75 Me. 472 | Me. | 1883
The question is this: If one has committed a tort for which the person injured is entitled to recover damages in an action at law, can the wrong-doer defeat such recovery by conveying all his attachable property to his wife, without consideration, he, in making the conveyance, and she, in accepting it, intending thereby to defeat such a recovery ? Certainly not. The statute, 13 Eliz. c. 5, often declared to be a part of the common law of this state, protects not only creditors against such fraudulent conveyances, but all others who have just and
It is undoubtedly true that a wife may hold property conveyed to her by her husband, as against his subsequent creditors, although the conveyance is without consideration, and therefore void as against his prior creditors. But that is not the question in this case. The question in this case is not whether a wife may hold property conveyed to her by her husband without consideration, as against his subsequent creditors, nor as against his prior creditors, nor as against one subsequently injured by the husband’s tort, but whether she can hold it against one who had been previously injured by her husband’s tort, when the conveyance is made, not only without consideration, but with the express intention on the part of both the husband and the wife thereby to defeat a recovery for such tort. Of course she can not. Such a result would be in the very teeth of the statute. And we apprehend that no case, English or American, can be found which will support such a result'. Our statute in relation to married women does not. That relates only to voluntary conveyances from the husband to the wife; such as, being made without consideration, are constructively fraudulent; and not to such as are actually fraudulent, being made with an express intention to hinder and delay creditors or others. And it does not apply to torts at all. E. S., c. 60, § 1. With respect to them the law remains the same as it was before the statute was enacted. A mere voluntary conveyance from the husband to the wife — that is, one against which nothing can be said, except‘that it was made without consideration — may be valid as against one who is injured by a subsequent tort of the husband. We think it is.

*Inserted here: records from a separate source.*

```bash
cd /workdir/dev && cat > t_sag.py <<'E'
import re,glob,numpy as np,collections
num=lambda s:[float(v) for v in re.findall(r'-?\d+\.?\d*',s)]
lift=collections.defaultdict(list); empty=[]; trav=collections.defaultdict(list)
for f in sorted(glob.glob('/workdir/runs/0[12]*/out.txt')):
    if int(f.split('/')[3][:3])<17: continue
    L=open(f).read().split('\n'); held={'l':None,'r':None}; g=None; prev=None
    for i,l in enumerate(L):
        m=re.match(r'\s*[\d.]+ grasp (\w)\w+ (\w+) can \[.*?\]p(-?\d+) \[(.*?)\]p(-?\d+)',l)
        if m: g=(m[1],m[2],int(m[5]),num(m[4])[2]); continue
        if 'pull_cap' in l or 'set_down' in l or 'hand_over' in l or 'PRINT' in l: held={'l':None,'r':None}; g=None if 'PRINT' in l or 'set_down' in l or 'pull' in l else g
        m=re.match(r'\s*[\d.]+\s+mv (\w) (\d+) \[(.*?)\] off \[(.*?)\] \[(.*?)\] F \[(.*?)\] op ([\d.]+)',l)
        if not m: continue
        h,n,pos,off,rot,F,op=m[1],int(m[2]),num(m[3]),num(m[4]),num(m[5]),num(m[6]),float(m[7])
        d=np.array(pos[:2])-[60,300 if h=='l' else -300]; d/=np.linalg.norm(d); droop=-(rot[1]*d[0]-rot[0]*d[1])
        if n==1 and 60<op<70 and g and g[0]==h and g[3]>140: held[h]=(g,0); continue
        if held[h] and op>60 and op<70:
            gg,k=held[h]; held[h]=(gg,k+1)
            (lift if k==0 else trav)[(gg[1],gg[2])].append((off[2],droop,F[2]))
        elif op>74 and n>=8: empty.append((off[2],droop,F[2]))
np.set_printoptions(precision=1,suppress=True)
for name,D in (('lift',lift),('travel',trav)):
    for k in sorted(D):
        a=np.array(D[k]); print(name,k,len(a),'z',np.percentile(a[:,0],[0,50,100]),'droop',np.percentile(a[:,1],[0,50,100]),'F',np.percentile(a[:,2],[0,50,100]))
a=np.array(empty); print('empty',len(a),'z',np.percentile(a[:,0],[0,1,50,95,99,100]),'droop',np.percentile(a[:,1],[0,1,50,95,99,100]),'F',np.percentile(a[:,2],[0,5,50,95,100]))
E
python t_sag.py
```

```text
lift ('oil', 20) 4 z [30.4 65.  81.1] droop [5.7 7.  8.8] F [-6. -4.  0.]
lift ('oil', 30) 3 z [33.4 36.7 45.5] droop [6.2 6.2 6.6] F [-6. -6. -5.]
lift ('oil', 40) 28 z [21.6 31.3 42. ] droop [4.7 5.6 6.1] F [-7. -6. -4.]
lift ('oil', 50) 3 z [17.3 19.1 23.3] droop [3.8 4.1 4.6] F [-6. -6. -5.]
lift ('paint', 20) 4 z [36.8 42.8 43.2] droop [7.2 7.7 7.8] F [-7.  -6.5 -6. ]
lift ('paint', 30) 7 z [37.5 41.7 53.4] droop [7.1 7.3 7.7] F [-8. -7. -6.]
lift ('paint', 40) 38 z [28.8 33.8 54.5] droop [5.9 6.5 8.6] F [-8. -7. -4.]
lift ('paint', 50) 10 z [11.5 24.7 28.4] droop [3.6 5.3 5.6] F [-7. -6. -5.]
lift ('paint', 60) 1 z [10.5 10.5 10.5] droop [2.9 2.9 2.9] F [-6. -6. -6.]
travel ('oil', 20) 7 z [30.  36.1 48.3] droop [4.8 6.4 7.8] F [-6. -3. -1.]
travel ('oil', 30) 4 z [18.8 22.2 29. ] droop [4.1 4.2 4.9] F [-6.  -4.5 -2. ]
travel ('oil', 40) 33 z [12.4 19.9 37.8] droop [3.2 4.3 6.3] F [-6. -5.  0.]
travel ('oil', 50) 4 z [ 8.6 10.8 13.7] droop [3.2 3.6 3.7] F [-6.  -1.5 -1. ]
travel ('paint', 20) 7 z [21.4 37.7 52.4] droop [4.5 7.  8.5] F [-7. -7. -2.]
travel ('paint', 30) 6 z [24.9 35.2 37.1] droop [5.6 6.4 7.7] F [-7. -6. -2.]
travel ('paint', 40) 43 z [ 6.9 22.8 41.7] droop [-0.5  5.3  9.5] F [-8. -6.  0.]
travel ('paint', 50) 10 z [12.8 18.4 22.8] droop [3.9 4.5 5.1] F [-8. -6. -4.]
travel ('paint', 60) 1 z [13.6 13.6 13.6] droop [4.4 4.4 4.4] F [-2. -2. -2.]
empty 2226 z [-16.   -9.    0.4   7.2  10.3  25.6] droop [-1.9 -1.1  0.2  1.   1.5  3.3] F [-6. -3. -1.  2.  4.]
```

In this case, the parties have agreed that if the cause of action set forth in the writ in a former suit against the defendant’s husband, and the judgment thereon, are such as entitle the plaintiff therein to contest the conveyance from the husband to his wife, (the husband being the defendant in the former suit, and the wife the defendant in this suit), upon the ground that the conveyance was made to hinder and delay creditors, or " others ” having claims against the husband, judgment shall be rendered for the plaintiff. In other words, the defendant does not controvert the fact that the conveyance was fraudulent — fraudulent in fact as distinguished from fraudulent in law. But she contends that the plaintiff’s cause of action, although existing at the time of the conveyance, still, being for a tort, did not constitute him a creditor, and that he can not contest the conveyance. The fallacy of this position consists in the assumption that none but creditors can contest such a conveyance. This assumption, as we have already shown, is not well founded. One having a cause of action arising out of a tort may contest a conveyance actually fraudulent to the same extent as one having a cause of action arising out of a contract. It is only a conveyance which, being without consideration, is constructively fraudulent, that the married woman’s act protects. She can no more be the receptacle of a conveyance which, in addition to being without consideration, is also actually fraudulent, than any other person. To hold otherwise would open a door through which all tort-feasors as well as creditors could at once escape from the consequences of their wrong-doings. The legislature never intended such a result; nor is there anything in the married woman’s act which will justify it.
Judgment for plaintiff.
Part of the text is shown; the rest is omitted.